Pepe Guardiola has booked his ticket on Helicopter flight 115 out of Saigon amid the imminent collapse of the Manchester City machine powered by oil and controversy. The darling of the UK sports media is fleeing before the Viet Cong storm the embassy.
His achievements speak for themselves, or do they? Are those achievements tainted?
There is an old proverb which says that there is no smoke without fire , and this may very well be true in Guardiola’s case. Drug tested as a player for the banned anabolic steroid nandrolone while playing in Italy’s Serie A for Brescia in 2001. Guardiola was later exonerated
Manager of Barcelona who were found guilty of bribing referees. Former FC Barcelona presidents Sandro Rosell and Josep Maria Bartomeu, José María Enríquez Negreira, and his son Javier Enríquez Romero, were indicted for "corruption", "breach of trust", and "false business records", opening an investigation into the case. Guardiola is of course innocent as he did not make payments
Manager of a Manchester City side that were given a two-year ban and were also handed a €30 million fine by UEFA's Club Financial Control Body for breach of Financial Fair Play rules after deeming they'd falsely inflated sponsorship revenues between 2012 and 2016. The ruling was later contested, and the court overturned the ban and reduced the fine to €10m
Manager of Manchester City who currently have 115+ charges. The alleged breaches include overstating sponsorship revenue, failing to provide accurate financial information, breaching player and manager remuneration rules, and non-compliance with investigatory obligations. Guardiola is of course innocent until proven a beneficiary.
Manger of a club owned by a nation state with bottomless resources via Deputy Prime Minister of the United Arab Emirates and a senior royal, Sheikh Mansour bin Zayed Al Nahyan. He operates within an authoritarian state that is frequently criticised by international organisations for restricting freedom of expression, criminalising dissent, and lacking fair trials. Human rights groups have demanded UK sanctions. Human rights organisations have called on the British government to investigate Sheikh Mansour's alleged role in the UAE government's support for the paramilitary Rapid Support Forces (RSF) in Sudan. And a UN Panel of Experts and U.S. intelligence have identified the UAE as supplying weapons and logistical backing to the RSF, a militia group accused of committing widespread atrocities in Darfur. Naturally Guardiola is not involved in any of this he merely benefits financially.
His time at Bayern Munich seems to be his only tenure not to have any kind of shadow over it. In fact, the only hint of controversy was when Guardiola accused a dressing-room mole of damaging the club. Alleged details of rows that happened behind closed doors after the team's Champions League exit at the hands of Atlético Madrid were leaked to the German media and he was, understandably unhappy.

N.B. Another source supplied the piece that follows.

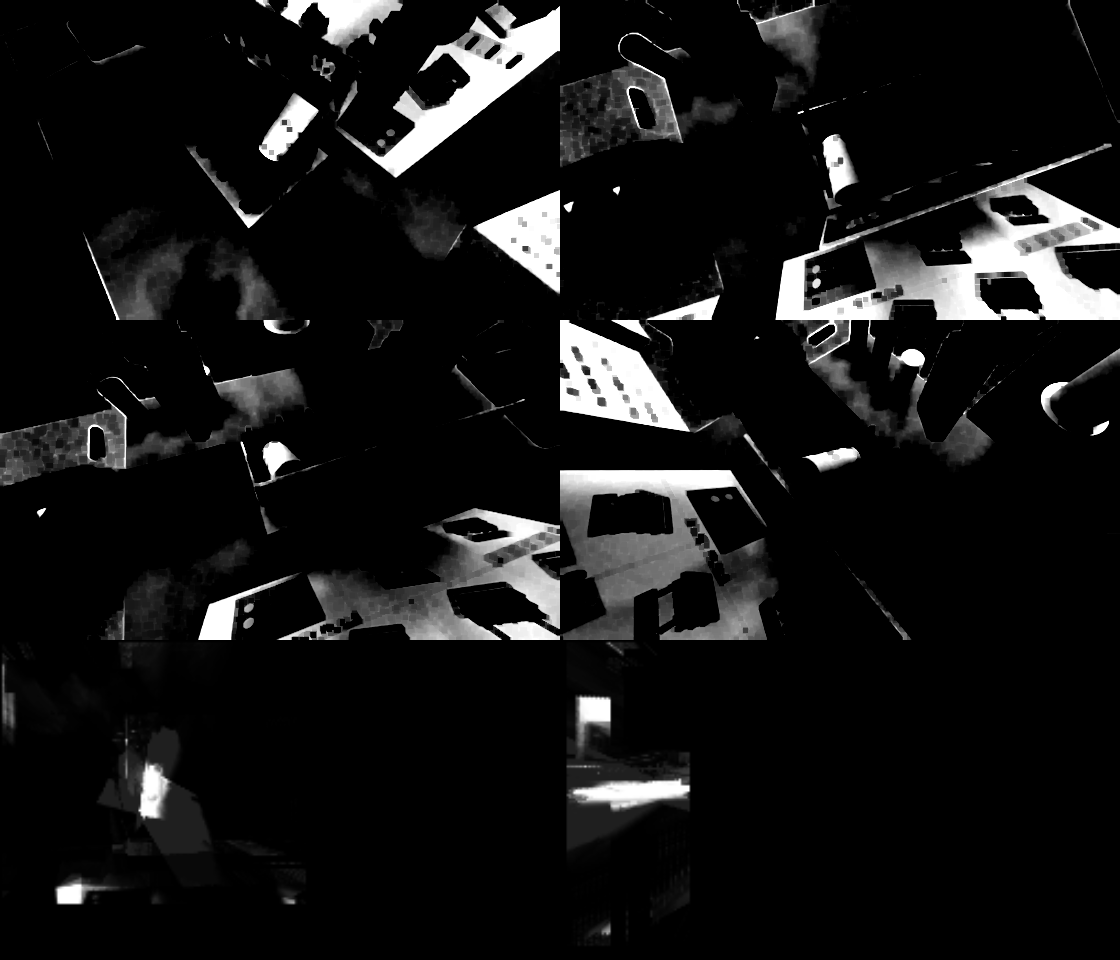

So, this man with a room full of trophies covering his time at Barcelona where he had the best players in the world and at Bayern Munich which is essentially a one/two team league and at Manchester City where has had unlimited resources, reaches the end of this chapter.
An iconoclast and a footballing genius for sure, but, and this is the thing, there is a whiff of something untoward connected to his achievements. The fans of the Clubs that he has managed won’t care about that and that’s fair enough, but in sport, above all businesses there is an expectation of fair play. Where Guardiola is concerned there will always be that niggling doubt that he didn’t play by the rules.